The Eleventh Circuit has recognized that the Supreme Court defined benefit “in very expansive terms” in the Dirks case. Yun, 327 F.3d at 1280. The “showing needed to prove an intent to benefit is not extensive,” and includes both actually pecuniary benefits and more inchoate, reputational benefits that are likely to translate into future earnings. Id. It also includes circumstances where the insider is unlikely to receive any pecuniary benefit at all, such as when the insider “make[s] a gift to a trading relative or friend.” Id. In that circumstance, the tip and trade resemble a trade by the insider himself, followed by a gift of profits to the tippee, Dirks, 463 U.S. at 664, 103 S.Ct. 3255, and the “intention to benefit the particular recipient” of the tip is a sufficient benefit to create liability. Id.

Thus, in Yun, the Eleventh Circuit held that an executive's wife who disclosed inside information about her husband's company to a work friend with whom she sometimes shared real estate commissions “expected to benefit from her tip to [her friend] by maintaining a good relationship between a friend and frequent partner in real estate deals.” 327 F.3d at 1280. Similarly, in U.S. v. Jiau, 734 F.3d 147, 153 (2d Cir.2013), a tipper received an invitation to a stock club where members exchanged stock tips. Even though the tipper never actually received or used any tips, access to the club alone was a sufficient benefit to allow conviction. Id. ; see also SEC v. Sargent, 229 F.3d 68, 77 (1st Cir.2000) (tipper benefitted by providing inside information to his dentist (and friend) because he “maintain[ed] a useful networking contact,” his sister owed tippee money, and he and tippee frequently worked on local chamber of commerce issues); SEC v. Carroll, 9 F.Supp.3d 761, 770 (W.D.Ky.2014) (“personal benefit requirement is satisfied” due to “friendship” of tipper and tippee).

Thus, a tippee is liable if (1) an insider discloses inside information to (2) a tippee that knows, should know, or consciously avoids the knowledge (3) that the insider breached a fiduciary duty (i.e. received a benefit), and (4) still trades on the inside information. See Yun, 327 F.3d at 1269–70 (holding tipper and tippee liable for insider trading); see also U.S. v. Salman, 792 F.3d 1087, 1092 (9th Cir.2015) (sustaining insider trading conviction when tipper disclosed information to family member) (Rakoff, J.).

Finally, a tippee does not have to receive the information directly from an insider to be held liable.
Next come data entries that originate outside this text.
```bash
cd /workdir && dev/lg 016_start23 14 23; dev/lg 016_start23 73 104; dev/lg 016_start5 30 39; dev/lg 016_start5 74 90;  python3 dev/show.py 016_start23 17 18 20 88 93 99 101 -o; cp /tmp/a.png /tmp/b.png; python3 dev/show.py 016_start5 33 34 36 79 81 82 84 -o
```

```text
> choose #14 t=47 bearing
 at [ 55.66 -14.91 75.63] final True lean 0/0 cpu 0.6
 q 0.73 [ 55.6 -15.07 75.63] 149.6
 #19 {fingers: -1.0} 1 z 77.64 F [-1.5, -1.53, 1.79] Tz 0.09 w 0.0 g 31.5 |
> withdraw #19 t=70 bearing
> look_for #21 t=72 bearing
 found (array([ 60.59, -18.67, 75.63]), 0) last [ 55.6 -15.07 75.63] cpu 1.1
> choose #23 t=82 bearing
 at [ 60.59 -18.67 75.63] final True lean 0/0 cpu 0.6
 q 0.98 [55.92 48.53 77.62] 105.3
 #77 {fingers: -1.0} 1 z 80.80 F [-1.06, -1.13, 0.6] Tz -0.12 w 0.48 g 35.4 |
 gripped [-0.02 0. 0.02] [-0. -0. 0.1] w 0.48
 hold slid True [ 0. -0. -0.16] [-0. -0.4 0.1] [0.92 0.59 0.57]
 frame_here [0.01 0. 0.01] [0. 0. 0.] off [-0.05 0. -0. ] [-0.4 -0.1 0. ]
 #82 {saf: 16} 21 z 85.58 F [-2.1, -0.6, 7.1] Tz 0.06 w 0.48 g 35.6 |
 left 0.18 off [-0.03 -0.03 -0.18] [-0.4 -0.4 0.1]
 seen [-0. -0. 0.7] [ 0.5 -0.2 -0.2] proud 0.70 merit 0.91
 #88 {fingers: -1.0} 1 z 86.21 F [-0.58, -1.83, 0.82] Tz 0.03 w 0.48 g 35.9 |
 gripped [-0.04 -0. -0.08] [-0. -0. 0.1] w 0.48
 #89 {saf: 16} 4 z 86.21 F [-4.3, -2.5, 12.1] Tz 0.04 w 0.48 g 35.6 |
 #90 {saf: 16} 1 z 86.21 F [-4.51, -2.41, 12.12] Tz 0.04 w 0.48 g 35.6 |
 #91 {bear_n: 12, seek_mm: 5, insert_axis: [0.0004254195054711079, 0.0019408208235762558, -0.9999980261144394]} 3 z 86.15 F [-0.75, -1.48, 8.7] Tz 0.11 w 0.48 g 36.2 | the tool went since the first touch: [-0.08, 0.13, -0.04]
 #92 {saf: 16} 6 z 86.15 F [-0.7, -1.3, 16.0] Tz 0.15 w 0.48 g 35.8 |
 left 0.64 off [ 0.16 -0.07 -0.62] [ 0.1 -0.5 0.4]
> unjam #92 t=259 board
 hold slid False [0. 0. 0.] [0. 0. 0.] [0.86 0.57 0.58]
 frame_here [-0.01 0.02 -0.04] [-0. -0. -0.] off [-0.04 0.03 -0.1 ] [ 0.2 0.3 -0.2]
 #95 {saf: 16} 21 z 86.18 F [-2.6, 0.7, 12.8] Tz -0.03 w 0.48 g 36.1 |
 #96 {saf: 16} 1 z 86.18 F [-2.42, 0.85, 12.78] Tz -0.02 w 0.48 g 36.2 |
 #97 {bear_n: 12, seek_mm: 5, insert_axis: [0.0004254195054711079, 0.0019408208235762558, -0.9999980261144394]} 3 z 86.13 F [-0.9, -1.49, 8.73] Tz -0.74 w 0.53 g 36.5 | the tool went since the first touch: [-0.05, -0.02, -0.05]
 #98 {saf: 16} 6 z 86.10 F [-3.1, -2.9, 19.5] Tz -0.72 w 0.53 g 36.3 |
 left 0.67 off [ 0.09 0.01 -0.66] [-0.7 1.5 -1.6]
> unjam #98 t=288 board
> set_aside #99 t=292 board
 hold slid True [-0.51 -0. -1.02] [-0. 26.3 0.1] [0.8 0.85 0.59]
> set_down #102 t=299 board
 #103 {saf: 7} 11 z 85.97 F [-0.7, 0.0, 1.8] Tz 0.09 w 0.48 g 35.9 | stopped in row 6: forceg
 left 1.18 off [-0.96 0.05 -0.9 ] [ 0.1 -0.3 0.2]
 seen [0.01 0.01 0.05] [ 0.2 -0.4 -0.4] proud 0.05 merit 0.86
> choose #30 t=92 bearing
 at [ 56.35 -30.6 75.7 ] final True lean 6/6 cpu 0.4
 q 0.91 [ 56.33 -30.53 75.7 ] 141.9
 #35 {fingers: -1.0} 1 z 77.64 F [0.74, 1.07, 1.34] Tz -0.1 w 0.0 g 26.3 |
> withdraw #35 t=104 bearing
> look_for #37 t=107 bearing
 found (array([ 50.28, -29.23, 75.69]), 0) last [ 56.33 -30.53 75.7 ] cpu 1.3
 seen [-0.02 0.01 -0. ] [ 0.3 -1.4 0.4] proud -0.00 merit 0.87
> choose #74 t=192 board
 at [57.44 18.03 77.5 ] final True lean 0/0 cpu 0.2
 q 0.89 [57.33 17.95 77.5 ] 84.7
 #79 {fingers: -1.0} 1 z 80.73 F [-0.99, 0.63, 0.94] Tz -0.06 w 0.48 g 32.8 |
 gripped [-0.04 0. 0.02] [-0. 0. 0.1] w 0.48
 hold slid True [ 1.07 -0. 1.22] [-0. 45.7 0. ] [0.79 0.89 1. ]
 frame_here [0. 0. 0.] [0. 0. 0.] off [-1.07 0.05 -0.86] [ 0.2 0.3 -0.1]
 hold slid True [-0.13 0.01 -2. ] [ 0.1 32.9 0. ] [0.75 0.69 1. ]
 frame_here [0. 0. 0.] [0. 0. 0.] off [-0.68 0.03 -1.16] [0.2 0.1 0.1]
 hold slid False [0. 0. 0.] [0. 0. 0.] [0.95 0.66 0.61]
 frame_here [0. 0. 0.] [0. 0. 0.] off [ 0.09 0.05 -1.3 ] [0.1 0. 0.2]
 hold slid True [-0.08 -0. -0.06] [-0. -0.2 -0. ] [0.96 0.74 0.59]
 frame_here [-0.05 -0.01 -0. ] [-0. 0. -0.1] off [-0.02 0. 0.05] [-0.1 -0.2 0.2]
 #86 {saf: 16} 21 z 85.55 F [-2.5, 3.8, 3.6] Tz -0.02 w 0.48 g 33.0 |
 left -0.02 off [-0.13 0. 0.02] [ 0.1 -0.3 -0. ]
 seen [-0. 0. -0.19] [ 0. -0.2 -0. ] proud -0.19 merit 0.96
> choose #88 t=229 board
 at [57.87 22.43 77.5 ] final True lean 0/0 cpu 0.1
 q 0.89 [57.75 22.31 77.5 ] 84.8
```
Instead, if they receive the inside information from an intermediate tippee, but otherwise satisfy the elements set forth above, they may be held liable as a “remote tippee.” See Musella, 678 F.Supp. at 1063 (remote tippees liable because they avoided knowledge regarding original source of information).

The case concerns a remote tippee, Megalli, who knew he was receiving inside information from an intermediate tippee, consciously avoided any additional knowledge about the source of the information, and still traded on the information to the tune of nearly $2.7 million in profits and avoided losses. Megalli pleaded guilty to criminal insider trading under the Securities Exchange. He nonetheless seeks to avoid civil liability in this enforcement action.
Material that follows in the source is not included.